研究で明らかになった食いしばりと逆流性食道炎の関係
2015年の調査によると、睡眠時の食いしばりがある患者は、胃酸逆流の症状を訴える割合が他の患者に比べて約1.5倍高かったという結果が出ています【※4】。また、日中のストレスが食いしばりや胃酸の分泌増加を促し、逆流性食道炎の症状を悪化させる要因となっていることも示されています【※5】。
結論
食いしばりと逆流性食道炎は、ストレスを中心に密接に関連しています。特に、食いしばりが横隔膜に影響を与えることで胃食道括約筋の機能が低下し、胃酸の逆流が起こりやすくなることがわかっています。これらの症状を理解し、早期に対処することで、生活の質を向上させることができるでしょう。
【参考文献】
※1. Kato, T., et al. (2015). "Association between Sleep Bruxism and Gastroesophageal Reflux Disease." Journal of Oral Rehabilitation, 42(10), 738-744.

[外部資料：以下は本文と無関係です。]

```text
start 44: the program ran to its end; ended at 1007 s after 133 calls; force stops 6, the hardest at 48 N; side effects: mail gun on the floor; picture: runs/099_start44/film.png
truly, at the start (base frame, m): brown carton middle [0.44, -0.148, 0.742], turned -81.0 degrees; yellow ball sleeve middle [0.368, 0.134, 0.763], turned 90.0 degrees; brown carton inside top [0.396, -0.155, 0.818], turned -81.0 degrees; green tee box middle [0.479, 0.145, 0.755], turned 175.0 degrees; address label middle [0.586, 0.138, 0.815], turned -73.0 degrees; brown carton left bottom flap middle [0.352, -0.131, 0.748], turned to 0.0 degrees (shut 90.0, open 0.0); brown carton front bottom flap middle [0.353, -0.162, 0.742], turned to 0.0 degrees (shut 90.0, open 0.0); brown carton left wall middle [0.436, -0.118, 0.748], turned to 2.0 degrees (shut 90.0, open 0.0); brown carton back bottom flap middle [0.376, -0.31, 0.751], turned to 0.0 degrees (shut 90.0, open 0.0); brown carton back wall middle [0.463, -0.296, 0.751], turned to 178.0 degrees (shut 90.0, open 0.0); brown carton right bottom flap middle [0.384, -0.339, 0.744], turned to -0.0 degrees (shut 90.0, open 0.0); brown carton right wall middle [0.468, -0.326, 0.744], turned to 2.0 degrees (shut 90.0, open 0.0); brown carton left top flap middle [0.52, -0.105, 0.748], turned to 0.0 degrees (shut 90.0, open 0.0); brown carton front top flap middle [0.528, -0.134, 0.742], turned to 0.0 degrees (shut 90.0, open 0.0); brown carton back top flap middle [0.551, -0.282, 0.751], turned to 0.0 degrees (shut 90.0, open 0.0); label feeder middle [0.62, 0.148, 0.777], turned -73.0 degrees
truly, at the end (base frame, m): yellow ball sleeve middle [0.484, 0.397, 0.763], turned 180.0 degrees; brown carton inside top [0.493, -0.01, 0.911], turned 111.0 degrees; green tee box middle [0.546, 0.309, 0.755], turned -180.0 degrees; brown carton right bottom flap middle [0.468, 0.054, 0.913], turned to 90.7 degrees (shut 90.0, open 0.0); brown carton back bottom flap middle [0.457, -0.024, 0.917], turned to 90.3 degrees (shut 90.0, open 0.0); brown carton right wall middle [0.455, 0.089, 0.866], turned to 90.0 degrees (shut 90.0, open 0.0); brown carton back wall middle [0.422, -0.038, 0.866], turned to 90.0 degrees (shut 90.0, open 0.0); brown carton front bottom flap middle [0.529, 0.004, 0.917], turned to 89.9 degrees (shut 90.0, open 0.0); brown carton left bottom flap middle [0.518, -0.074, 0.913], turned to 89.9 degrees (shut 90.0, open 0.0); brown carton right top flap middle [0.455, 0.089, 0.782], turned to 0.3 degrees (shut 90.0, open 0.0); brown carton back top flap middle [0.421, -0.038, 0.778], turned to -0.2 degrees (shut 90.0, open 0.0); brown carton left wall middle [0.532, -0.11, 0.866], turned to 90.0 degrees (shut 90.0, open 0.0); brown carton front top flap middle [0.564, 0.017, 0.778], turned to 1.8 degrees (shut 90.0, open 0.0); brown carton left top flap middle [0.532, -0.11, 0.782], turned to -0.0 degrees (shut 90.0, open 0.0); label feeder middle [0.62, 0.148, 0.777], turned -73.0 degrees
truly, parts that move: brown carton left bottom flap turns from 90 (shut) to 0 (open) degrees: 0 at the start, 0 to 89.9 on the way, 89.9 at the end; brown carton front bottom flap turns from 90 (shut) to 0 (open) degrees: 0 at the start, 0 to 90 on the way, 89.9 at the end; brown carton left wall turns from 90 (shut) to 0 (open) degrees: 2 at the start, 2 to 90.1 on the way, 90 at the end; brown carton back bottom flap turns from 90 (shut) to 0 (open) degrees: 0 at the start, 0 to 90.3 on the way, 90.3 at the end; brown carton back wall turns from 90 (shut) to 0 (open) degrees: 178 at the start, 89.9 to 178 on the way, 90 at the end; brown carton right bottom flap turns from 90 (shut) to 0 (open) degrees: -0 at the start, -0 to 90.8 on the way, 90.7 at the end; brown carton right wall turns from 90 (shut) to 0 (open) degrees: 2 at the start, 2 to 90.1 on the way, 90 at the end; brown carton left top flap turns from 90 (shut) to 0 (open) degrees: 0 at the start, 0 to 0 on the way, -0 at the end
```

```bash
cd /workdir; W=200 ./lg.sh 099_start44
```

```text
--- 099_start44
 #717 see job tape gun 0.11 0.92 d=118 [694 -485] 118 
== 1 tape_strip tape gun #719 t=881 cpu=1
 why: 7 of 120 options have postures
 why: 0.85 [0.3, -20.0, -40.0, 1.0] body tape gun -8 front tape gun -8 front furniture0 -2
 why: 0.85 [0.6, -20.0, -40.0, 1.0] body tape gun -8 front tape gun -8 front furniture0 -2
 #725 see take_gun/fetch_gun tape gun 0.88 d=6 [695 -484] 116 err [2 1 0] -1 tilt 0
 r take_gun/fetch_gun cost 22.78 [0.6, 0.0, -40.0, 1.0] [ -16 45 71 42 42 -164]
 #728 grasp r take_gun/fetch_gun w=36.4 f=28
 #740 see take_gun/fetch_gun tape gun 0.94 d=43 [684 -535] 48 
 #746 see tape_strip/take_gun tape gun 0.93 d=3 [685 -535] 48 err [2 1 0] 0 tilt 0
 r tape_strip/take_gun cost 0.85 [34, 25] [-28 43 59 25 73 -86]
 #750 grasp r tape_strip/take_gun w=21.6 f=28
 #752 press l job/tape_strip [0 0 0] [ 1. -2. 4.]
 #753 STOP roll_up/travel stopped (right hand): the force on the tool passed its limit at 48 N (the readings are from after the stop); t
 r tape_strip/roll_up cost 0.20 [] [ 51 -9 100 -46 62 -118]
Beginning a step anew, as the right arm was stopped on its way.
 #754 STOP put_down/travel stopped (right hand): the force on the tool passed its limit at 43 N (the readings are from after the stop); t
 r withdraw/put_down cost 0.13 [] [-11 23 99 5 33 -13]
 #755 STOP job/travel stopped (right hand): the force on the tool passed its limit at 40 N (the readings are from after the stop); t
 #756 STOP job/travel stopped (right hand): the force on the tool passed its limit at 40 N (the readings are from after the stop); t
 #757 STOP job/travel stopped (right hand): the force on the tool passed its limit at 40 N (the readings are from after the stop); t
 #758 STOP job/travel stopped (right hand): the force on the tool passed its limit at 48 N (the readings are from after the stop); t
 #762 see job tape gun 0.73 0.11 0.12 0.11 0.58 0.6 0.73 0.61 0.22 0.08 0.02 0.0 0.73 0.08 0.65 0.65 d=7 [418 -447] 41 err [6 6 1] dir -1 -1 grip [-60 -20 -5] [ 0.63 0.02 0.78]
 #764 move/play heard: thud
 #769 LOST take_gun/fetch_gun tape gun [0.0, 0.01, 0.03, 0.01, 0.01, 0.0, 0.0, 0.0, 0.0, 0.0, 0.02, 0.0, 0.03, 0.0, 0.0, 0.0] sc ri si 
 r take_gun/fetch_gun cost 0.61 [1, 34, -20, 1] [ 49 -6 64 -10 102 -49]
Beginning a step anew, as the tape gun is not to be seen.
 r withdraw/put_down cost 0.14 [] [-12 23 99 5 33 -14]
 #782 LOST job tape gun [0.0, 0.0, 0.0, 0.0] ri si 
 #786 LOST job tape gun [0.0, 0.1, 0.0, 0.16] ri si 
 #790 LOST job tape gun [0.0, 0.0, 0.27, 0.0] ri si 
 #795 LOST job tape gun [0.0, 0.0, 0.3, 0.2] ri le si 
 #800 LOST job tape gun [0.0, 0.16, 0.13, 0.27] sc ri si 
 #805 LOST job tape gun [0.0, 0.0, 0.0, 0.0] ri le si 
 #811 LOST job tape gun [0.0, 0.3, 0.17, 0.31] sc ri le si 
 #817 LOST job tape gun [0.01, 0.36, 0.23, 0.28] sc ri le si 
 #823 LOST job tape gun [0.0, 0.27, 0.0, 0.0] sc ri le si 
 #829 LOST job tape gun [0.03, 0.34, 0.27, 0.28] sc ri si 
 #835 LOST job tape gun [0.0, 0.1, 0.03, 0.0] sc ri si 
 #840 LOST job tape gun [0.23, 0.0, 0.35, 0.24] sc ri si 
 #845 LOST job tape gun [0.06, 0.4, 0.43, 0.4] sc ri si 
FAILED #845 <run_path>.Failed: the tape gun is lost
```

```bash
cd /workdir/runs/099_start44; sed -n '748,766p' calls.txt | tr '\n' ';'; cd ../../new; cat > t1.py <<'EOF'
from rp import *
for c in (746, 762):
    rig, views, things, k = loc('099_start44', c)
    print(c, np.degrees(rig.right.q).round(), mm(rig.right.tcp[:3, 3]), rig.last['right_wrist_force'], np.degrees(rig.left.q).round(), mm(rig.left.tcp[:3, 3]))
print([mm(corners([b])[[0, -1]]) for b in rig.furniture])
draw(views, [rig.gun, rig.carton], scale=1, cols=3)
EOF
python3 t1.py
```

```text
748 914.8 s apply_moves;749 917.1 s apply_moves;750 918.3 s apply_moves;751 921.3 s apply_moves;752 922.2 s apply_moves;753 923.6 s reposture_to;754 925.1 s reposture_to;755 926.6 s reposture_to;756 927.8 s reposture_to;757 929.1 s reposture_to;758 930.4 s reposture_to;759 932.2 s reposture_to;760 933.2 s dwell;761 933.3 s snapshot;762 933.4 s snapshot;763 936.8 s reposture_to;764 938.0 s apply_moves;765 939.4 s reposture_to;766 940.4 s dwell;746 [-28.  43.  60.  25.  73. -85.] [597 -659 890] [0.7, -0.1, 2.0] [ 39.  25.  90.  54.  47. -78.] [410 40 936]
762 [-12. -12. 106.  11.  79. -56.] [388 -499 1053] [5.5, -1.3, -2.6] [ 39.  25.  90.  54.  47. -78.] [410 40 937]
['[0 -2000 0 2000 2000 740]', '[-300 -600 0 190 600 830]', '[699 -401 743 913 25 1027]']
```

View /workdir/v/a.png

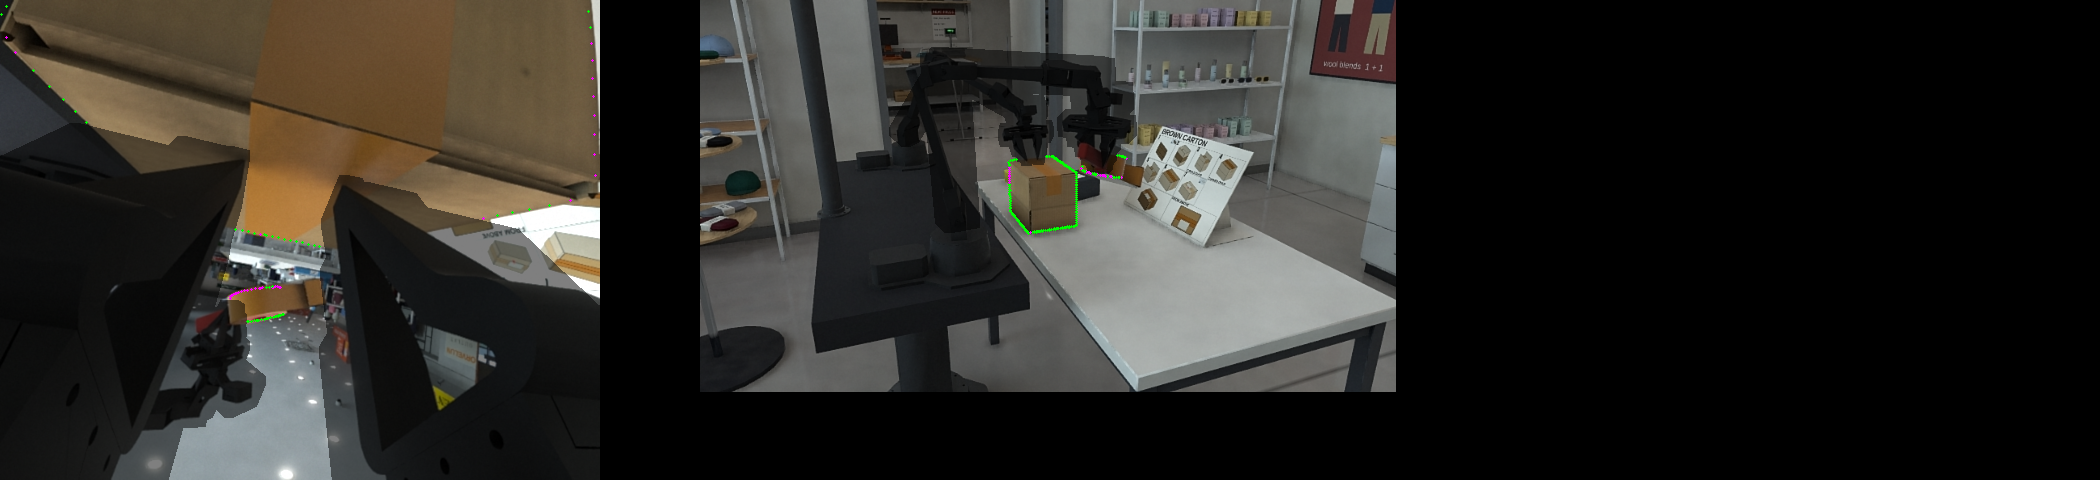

※2. Smith, P., et al. (2017). "Stress-Induced Changes in Bruxism and Gastroesophageal Reflux: A Systematic Review." Journal of Dentistry Research, 96(4), 365-372.
※3. Hasegawa, S., et al. (2019). "The Relationship between Sleep Bruxism, Sleep Apnea, and GERD." Sleep Medicine, 60, 70-75.